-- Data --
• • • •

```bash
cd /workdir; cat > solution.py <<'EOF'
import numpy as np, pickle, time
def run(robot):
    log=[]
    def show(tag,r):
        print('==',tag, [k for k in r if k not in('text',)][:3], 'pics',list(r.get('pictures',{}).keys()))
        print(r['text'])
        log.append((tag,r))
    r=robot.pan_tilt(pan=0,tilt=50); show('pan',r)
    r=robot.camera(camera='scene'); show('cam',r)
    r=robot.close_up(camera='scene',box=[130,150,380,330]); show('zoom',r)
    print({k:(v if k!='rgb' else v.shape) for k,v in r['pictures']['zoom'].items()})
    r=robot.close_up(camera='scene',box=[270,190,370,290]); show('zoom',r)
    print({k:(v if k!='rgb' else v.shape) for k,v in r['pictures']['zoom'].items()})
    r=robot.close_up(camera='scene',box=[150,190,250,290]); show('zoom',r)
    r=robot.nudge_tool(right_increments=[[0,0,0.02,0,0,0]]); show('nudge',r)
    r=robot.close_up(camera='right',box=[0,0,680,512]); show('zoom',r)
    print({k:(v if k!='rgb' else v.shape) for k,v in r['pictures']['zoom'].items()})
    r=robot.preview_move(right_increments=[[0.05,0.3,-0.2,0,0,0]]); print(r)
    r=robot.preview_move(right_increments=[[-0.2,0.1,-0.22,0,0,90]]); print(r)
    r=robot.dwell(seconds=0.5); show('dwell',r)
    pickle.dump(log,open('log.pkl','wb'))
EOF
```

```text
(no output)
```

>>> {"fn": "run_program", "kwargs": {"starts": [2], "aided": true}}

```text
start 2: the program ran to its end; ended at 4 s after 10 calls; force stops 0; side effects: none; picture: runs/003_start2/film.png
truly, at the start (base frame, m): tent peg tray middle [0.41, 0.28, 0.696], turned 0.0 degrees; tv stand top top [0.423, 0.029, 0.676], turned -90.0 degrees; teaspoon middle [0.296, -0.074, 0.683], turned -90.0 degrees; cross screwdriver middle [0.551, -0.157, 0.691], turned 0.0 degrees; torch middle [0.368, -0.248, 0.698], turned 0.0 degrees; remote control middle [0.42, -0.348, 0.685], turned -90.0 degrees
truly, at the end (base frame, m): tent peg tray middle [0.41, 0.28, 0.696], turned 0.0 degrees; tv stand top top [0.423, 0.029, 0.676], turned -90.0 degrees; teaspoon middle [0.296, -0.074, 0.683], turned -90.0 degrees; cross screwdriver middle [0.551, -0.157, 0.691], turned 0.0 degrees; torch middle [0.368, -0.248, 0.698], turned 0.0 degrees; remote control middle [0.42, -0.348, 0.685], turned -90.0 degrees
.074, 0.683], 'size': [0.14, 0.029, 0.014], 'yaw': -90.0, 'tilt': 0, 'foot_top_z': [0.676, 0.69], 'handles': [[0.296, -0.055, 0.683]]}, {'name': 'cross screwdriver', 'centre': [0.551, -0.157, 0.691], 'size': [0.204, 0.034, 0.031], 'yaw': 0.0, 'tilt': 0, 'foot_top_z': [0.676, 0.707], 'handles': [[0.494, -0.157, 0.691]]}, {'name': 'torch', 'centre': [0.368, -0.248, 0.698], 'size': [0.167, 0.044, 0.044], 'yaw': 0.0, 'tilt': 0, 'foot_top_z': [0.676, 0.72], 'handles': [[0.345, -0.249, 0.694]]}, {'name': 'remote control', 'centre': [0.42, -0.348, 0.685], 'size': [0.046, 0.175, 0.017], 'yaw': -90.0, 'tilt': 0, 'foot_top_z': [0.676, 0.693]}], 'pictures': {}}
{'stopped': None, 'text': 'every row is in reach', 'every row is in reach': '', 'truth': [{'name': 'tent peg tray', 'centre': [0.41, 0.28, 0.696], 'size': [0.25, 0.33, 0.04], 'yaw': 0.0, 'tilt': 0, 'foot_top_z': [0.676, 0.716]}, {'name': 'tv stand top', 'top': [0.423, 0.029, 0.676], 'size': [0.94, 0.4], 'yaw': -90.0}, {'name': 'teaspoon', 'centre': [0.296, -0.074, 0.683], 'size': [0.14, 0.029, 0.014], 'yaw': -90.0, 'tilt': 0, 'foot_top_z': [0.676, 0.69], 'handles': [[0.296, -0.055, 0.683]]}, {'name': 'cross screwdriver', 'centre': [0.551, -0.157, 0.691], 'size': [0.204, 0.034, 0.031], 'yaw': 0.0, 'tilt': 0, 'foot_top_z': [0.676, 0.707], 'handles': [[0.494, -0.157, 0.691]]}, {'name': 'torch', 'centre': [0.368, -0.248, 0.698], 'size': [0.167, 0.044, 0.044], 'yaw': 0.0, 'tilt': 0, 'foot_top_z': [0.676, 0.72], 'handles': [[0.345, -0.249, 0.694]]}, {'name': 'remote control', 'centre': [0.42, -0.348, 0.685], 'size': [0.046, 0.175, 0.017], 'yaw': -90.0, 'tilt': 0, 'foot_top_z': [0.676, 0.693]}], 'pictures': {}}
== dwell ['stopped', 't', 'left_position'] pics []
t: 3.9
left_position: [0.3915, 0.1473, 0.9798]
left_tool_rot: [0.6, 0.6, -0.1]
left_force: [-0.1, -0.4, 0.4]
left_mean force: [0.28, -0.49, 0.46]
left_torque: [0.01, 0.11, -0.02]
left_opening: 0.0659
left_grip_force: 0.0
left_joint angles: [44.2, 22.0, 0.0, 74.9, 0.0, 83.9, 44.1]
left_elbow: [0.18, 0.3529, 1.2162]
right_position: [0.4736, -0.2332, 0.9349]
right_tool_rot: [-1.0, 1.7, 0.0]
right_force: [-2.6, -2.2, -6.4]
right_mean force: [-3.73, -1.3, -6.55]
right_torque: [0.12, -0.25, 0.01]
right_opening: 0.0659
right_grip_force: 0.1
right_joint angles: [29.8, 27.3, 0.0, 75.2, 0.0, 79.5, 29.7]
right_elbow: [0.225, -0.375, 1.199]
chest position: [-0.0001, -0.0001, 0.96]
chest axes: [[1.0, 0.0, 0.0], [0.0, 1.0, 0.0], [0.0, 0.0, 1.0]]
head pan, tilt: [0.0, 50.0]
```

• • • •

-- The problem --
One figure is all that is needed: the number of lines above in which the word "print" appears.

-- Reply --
7